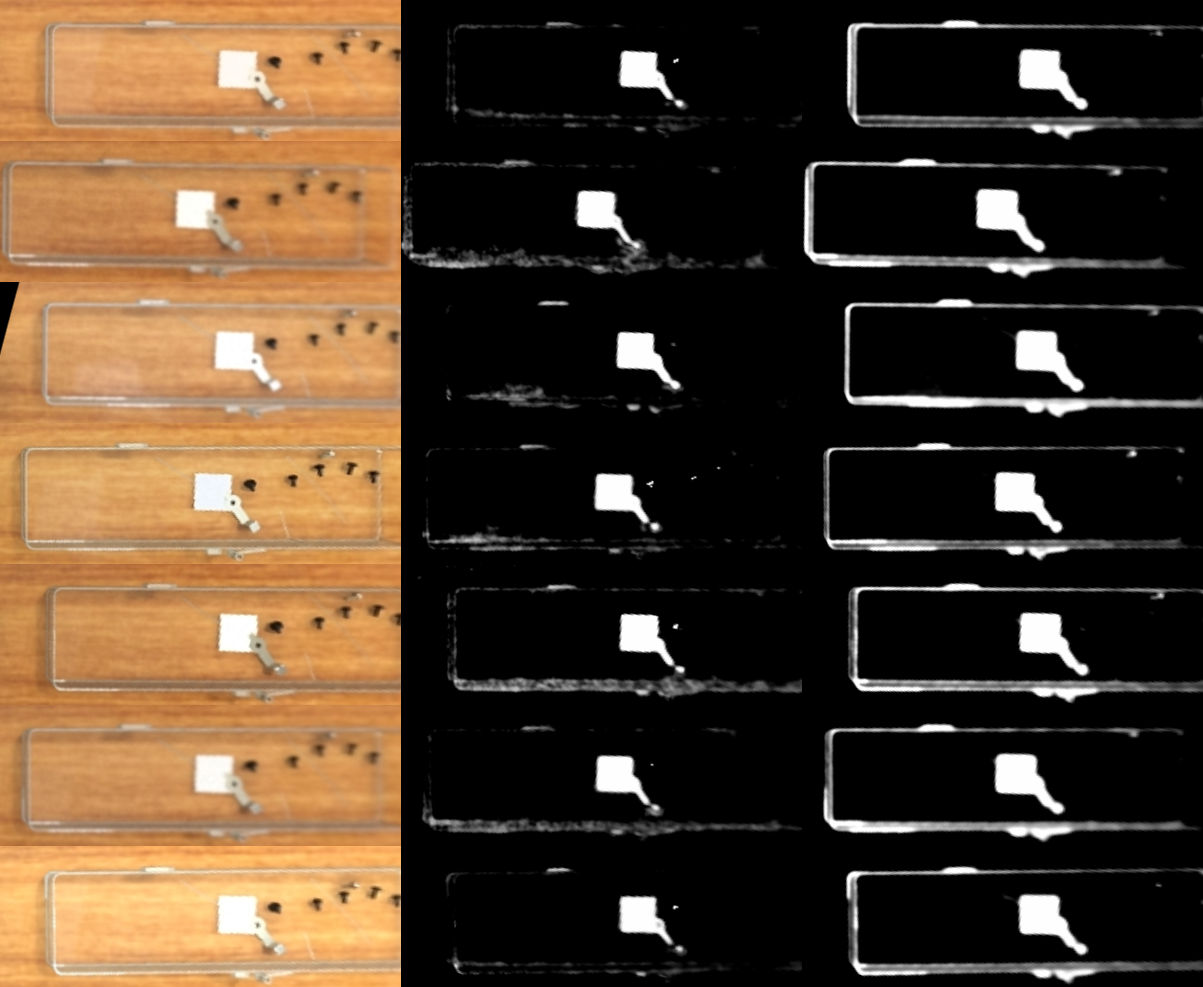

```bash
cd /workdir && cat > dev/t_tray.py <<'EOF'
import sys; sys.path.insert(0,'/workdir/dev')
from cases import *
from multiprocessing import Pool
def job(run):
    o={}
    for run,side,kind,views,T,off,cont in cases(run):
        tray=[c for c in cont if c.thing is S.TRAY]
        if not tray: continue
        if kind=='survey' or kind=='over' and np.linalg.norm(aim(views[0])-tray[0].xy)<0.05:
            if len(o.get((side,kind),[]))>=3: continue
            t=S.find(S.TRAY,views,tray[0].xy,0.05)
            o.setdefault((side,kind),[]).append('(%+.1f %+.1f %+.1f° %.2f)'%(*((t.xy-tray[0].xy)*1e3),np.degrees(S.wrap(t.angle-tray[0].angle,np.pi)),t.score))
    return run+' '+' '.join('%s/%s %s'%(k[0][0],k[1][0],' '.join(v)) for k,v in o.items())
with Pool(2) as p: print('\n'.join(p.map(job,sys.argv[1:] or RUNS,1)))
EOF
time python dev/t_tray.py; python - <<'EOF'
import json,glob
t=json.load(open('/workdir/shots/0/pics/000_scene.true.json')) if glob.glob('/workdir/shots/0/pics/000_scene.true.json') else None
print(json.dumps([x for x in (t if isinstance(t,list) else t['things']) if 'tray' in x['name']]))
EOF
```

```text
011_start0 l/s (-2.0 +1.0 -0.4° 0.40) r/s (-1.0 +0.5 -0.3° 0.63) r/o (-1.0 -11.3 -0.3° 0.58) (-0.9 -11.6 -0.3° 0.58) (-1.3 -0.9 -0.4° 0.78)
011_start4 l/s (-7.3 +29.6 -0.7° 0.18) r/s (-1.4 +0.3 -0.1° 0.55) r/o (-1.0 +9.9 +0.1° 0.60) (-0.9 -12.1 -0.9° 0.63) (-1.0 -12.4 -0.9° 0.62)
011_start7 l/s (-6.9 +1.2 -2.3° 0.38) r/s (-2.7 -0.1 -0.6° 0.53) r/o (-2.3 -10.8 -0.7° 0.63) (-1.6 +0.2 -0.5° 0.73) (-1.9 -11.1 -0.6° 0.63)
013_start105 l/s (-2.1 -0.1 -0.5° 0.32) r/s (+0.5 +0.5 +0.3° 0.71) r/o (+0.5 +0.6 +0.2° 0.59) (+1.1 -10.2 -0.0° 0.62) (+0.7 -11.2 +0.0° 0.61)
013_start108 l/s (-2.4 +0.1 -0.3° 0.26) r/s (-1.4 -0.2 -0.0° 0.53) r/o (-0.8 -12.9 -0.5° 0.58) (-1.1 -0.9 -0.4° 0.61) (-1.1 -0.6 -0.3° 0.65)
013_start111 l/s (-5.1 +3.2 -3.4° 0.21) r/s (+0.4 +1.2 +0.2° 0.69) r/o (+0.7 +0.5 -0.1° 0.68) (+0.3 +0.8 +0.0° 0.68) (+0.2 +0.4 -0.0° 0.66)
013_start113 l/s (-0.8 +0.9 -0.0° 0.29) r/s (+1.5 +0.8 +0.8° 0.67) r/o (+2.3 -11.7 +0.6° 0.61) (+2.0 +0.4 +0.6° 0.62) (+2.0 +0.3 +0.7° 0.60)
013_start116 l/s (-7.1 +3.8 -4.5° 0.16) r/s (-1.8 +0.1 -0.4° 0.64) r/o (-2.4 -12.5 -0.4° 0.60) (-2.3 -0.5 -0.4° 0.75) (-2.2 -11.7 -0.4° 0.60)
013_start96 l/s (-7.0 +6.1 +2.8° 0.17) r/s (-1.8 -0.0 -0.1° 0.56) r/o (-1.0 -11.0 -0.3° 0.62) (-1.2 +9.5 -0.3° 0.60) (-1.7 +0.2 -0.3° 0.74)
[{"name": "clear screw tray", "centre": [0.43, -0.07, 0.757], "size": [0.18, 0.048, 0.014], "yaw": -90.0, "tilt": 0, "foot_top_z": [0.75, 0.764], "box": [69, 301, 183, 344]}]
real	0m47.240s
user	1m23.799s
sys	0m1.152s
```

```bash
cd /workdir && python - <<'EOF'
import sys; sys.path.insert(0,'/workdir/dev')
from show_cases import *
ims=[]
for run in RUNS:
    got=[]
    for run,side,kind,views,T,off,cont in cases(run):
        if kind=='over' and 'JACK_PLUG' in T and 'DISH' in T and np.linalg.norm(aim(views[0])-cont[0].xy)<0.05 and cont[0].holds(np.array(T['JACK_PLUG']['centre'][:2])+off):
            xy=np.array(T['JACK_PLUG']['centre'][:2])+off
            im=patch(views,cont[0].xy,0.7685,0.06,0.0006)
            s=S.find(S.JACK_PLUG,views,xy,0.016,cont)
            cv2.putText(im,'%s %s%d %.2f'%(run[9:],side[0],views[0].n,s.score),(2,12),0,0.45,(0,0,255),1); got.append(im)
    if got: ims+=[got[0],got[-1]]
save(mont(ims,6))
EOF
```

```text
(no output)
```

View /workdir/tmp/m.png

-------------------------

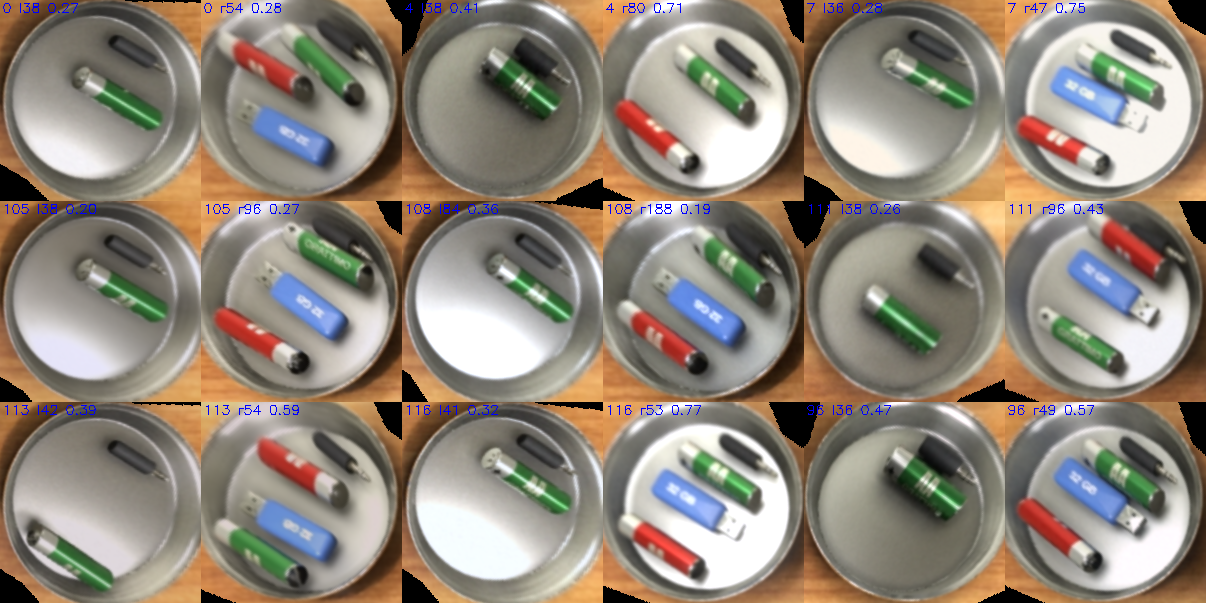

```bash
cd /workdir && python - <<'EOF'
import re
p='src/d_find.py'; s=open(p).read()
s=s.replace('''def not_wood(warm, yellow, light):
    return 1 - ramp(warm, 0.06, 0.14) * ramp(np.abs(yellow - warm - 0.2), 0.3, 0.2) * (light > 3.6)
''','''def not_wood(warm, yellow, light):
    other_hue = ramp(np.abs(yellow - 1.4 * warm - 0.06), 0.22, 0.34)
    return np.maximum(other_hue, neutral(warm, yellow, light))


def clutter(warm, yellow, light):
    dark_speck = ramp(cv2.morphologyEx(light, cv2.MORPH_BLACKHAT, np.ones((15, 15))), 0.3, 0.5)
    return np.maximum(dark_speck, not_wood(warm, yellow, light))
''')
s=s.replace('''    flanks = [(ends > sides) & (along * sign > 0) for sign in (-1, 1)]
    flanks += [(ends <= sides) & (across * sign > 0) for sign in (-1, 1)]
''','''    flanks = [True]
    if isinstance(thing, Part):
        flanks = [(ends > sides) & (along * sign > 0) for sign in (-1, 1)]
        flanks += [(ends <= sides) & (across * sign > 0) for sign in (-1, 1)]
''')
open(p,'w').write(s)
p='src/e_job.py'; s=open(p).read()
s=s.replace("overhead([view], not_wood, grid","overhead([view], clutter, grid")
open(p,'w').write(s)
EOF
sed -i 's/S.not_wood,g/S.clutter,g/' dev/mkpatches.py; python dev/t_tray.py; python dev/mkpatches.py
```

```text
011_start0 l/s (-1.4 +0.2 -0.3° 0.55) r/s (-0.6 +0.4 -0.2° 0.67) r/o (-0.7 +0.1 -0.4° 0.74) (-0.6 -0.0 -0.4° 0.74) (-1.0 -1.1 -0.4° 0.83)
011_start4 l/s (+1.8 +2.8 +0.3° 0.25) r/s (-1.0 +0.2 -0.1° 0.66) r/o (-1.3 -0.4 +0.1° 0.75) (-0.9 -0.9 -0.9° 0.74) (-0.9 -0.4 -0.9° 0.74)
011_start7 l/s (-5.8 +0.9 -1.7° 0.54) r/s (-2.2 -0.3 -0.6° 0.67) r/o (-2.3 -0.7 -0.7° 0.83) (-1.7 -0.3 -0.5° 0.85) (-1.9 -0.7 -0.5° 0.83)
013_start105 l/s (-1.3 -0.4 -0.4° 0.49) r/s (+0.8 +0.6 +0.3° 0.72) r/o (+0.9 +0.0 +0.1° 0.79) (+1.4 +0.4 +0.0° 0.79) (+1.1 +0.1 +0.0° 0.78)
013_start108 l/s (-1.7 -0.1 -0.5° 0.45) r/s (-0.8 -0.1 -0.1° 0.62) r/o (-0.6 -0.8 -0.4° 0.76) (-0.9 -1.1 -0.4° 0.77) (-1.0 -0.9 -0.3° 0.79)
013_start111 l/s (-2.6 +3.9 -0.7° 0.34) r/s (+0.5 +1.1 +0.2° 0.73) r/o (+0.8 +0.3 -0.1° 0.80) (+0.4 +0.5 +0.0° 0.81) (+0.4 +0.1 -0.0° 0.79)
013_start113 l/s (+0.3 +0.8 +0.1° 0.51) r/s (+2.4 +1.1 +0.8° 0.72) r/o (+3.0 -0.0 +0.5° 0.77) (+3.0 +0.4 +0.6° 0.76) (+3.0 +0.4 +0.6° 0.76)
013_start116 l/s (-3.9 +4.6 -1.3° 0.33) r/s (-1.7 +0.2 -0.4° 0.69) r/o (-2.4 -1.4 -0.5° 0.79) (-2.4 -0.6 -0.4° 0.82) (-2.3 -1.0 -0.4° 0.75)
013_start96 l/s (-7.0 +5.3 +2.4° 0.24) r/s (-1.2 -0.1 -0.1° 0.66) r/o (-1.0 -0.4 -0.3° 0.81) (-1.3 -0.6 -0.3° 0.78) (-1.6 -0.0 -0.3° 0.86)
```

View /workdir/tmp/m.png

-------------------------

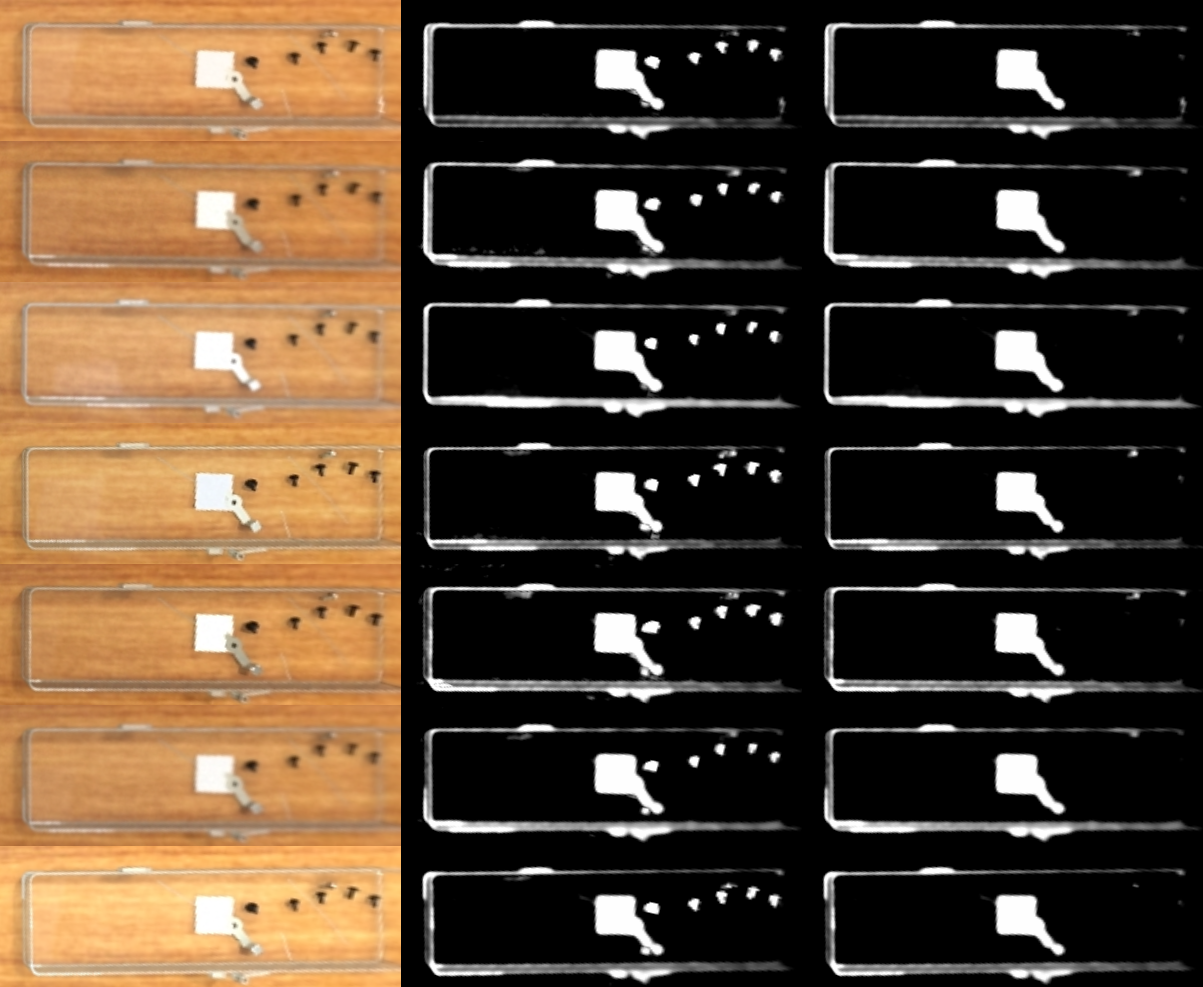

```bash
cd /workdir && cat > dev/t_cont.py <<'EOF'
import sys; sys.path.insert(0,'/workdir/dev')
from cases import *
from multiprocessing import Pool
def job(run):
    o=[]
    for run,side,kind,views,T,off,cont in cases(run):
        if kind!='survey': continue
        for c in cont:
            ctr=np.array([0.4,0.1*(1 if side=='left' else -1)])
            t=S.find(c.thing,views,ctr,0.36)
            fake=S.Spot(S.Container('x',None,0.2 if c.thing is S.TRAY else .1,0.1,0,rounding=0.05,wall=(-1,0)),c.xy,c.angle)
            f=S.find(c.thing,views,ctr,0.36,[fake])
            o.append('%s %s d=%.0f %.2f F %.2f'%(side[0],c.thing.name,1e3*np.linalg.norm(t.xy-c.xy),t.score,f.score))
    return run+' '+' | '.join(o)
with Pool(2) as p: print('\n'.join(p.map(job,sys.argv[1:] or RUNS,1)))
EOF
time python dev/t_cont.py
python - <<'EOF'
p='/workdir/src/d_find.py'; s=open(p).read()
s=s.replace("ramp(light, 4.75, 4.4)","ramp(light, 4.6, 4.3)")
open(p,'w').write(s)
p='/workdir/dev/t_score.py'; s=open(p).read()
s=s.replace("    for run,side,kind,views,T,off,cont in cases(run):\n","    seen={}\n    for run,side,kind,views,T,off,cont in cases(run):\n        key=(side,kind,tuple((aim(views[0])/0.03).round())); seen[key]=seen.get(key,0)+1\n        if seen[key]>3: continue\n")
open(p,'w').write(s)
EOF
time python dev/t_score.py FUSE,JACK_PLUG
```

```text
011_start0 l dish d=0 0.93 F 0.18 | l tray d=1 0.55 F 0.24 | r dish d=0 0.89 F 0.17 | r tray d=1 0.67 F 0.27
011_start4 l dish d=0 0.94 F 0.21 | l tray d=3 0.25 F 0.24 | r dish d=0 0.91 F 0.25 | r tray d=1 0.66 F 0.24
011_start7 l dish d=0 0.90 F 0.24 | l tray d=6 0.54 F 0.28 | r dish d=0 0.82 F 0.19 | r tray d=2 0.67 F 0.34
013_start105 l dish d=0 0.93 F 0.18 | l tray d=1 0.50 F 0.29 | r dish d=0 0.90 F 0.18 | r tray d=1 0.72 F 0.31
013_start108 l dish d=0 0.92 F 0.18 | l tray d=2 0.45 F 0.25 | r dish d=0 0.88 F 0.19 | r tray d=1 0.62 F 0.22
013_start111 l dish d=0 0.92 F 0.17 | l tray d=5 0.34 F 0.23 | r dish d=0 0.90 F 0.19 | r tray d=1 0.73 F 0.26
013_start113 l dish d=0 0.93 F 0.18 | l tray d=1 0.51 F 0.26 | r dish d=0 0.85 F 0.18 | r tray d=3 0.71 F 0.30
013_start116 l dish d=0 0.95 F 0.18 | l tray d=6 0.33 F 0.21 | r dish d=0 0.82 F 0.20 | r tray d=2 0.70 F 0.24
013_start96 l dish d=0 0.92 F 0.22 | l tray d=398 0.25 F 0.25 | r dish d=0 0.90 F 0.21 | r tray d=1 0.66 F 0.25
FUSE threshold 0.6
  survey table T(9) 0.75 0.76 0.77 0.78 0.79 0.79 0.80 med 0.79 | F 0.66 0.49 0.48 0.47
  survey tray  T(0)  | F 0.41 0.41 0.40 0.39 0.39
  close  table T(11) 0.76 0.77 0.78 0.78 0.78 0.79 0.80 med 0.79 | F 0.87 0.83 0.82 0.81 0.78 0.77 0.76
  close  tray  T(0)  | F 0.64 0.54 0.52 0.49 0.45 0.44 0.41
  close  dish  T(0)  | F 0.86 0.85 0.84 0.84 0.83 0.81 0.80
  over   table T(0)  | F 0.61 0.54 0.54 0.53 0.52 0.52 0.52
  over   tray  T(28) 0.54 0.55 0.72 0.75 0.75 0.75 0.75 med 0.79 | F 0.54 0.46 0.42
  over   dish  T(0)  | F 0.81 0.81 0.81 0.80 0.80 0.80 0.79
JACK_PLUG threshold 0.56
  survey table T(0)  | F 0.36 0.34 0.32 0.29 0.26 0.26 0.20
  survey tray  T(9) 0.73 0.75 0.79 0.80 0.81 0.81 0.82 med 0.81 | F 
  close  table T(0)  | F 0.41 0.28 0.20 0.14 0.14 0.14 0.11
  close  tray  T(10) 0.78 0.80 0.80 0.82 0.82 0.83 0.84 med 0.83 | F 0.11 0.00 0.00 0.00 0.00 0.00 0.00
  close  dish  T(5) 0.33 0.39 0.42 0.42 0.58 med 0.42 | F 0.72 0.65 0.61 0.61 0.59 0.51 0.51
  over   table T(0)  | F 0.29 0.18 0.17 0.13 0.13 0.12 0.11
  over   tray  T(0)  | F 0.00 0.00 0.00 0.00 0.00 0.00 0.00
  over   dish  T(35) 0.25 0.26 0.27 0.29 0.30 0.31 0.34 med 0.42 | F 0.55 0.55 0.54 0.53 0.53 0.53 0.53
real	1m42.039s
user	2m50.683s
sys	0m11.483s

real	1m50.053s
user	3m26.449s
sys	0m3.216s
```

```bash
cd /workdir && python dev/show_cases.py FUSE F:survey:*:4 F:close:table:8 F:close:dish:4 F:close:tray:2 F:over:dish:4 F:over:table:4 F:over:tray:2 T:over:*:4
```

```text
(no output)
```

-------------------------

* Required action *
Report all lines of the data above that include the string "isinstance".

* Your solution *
print(json.dumps([x for x in (t if isinstance(t,list) else t['things']) if 'tray' in x['name']]))
    if isinstance(thing, Part):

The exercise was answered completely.